The biggest problem I faced while taking photos was that even though I had a wide angle lens the caverns were so wide I still struggle to get all the width and height in the photo’s and would have got even better results by using a larger wide angle lens.  The wall lights used to light the had their own strengths and weakness. There was a mixture of yellow colour bulb lights as well as white LED lights that created different warmer red and cooler white colours and shadows in the cavern room, this gave a slight look of fire in the carven as if we had reached the centre of the earth.
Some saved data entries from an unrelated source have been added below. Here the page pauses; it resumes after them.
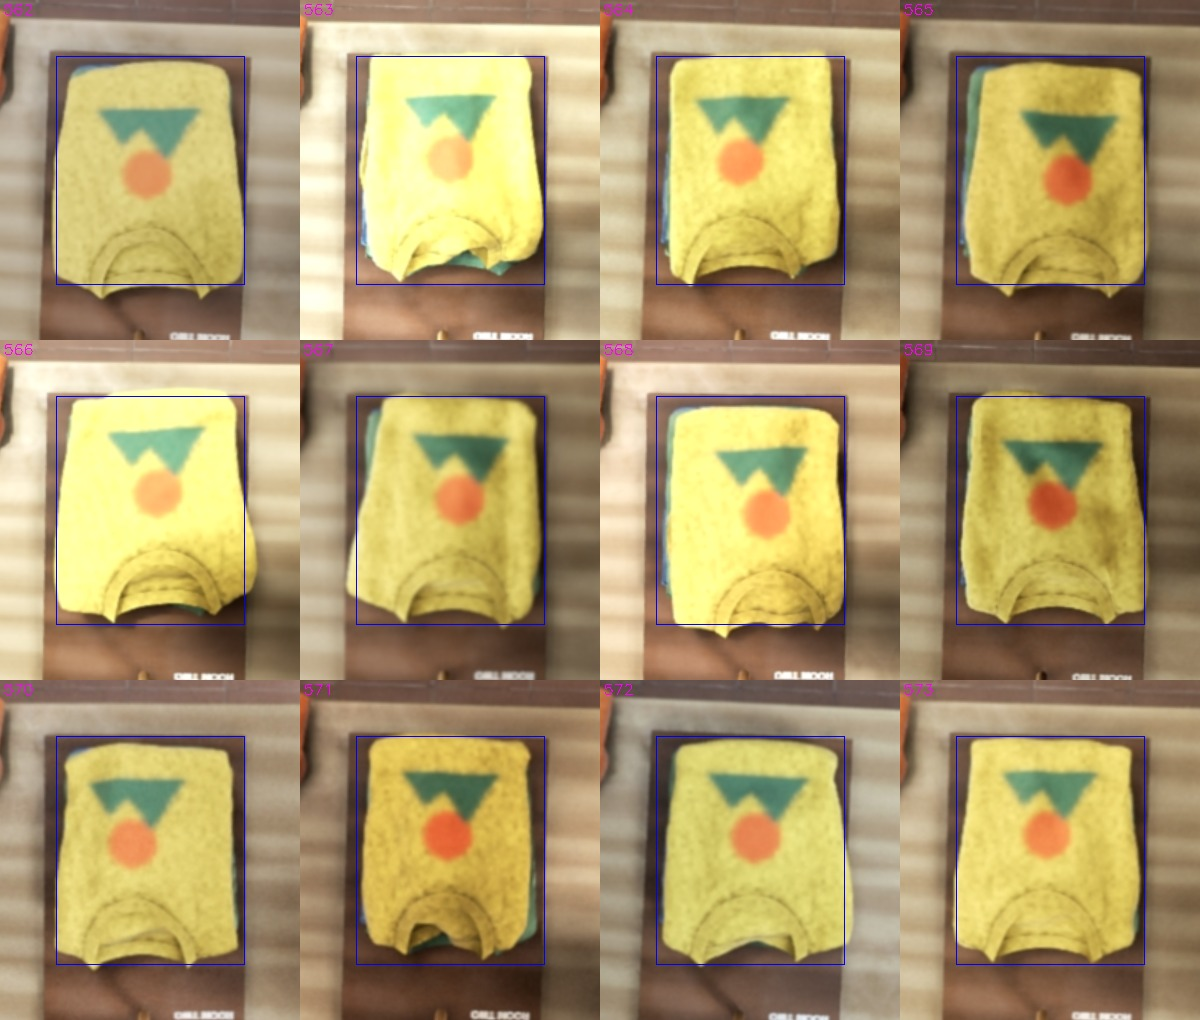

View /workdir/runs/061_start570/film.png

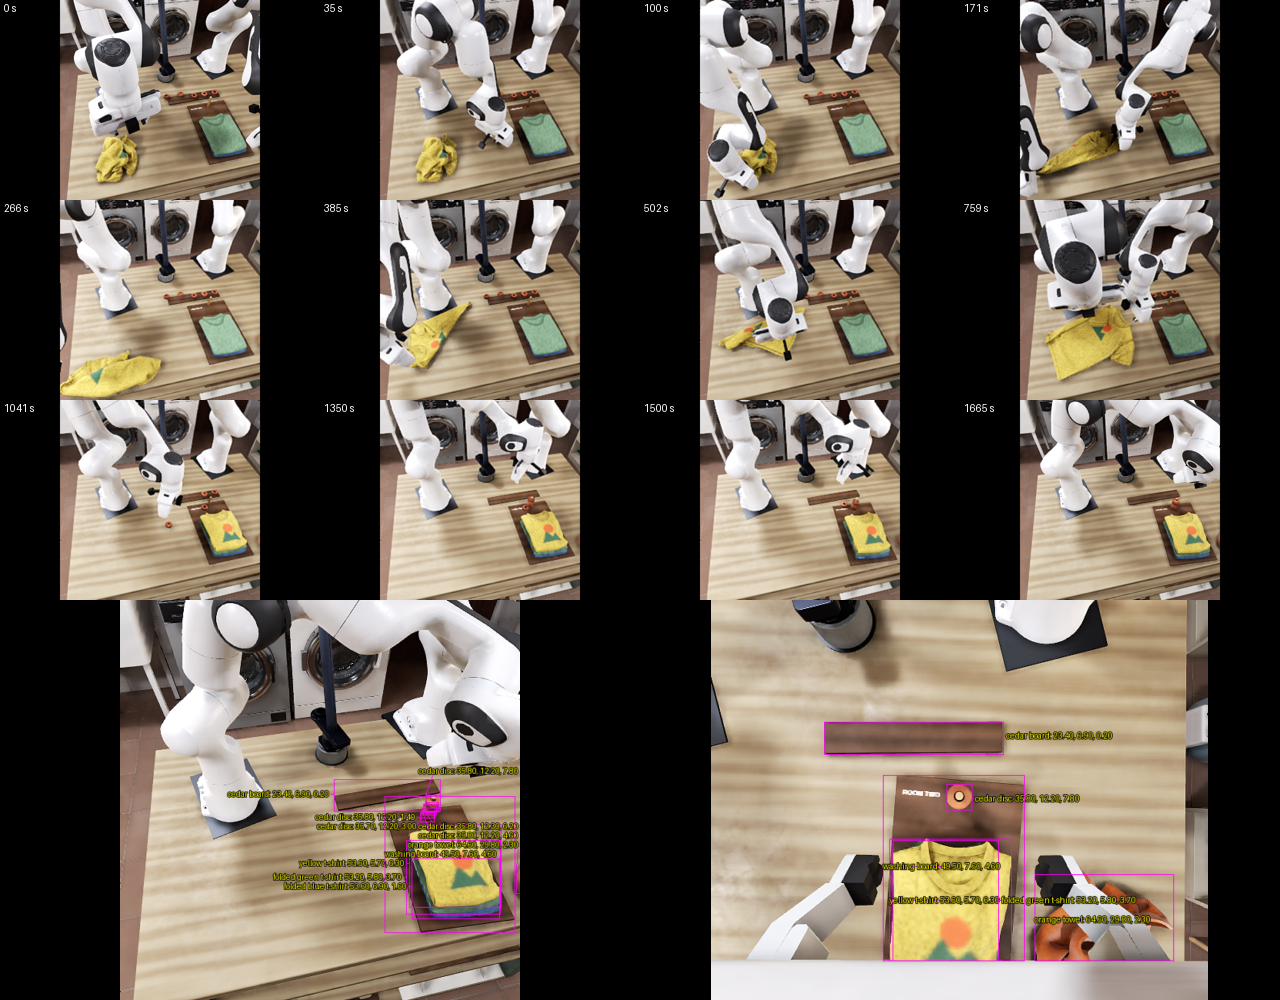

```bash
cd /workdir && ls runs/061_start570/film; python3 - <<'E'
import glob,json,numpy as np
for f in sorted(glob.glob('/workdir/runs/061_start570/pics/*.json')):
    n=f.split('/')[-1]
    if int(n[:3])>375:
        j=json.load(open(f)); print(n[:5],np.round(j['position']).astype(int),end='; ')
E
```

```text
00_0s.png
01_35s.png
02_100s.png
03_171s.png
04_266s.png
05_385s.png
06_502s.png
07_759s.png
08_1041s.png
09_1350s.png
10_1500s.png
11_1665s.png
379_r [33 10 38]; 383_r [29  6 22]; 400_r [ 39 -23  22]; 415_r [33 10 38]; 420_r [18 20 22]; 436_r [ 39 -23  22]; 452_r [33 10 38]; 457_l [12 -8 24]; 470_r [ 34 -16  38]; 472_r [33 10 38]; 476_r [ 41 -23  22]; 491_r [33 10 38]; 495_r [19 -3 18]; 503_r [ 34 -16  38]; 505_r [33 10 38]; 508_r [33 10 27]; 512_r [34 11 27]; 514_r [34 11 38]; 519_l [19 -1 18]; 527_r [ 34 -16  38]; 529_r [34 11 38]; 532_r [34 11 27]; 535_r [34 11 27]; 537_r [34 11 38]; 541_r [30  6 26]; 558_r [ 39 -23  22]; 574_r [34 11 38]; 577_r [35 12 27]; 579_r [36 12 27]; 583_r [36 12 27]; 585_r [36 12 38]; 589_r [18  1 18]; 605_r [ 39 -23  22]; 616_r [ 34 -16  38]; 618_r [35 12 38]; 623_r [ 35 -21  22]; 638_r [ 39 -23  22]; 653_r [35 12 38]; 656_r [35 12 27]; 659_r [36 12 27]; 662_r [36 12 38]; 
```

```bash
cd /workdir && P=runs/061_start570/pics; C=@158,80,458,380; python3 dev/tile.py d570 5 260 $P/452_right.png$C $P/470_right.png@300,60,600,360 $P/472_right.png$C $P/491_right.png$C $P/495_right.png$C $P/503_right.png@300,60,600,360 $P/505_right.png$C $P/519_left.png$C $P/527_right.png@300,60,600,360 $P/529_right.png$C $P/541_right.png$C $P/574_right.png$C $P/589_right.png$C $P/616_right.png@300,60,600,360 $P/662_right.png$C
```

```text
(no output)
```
The weakness they brought to the picture though is that the camera picked up many light orbs from the wall lights as well as some of the strong LED lights whiting out parts of the carven wall which they were closest too.

While in the cavern I also manage to get one of the tour groups passing through to stand together and look up towards the roof of the cavern as if looking amazed at my public art sculpture.

Photo of Lord Mulgrave’s Dining Room taken from in a small opening inside the cavern

My 11-year old cousin Liam standing to hight perspective inside the Dining Room

A tour group in the cavern showing scale perspective and an insight into how the public art sculpture will look with people underneath.

A wide-angle shot of Lord Mulgrave’s Dining Room

 

 

 

 

 

 

 

 

 

 

Sculpture Development

Once I had taken my photographs inside the Blue John Caverns I worked on how to create my model in Photoshop. I used a website called Envato Elements to get 3D rendered images of dining tables and chairs as the website allowed me to rotate the images to the right angle I needed to match the perspectives in the cave and then screenshot them to save the images to my desktop.

 

 

 

 

 

 

 

 

I cut around the images to remove the white background and then placed them into my photos of Lord Mulgrave’s Dining room to see how well they looked. Paige then helped me to use the filter tool on Photoshop to try and create the affected the table was opaque.

 

When we had Matt teaching us on Monday afternoon he helped me to develop my model as I had limited knowledge of how to use Photoshop. We tried to change the colour of the dining set to white and lower the opacity to make the table look more realistically like plastic but it, unfortunately, blended all the shapes into one white and I lost the appearance of there being several chairs around a table.

To correct this issue we decided that I would have to find individual chairs and a table and cut them out separately and then place them into the photograph of the cavern room one by one in different layers to appear as a set whilst still being able to edit them individually.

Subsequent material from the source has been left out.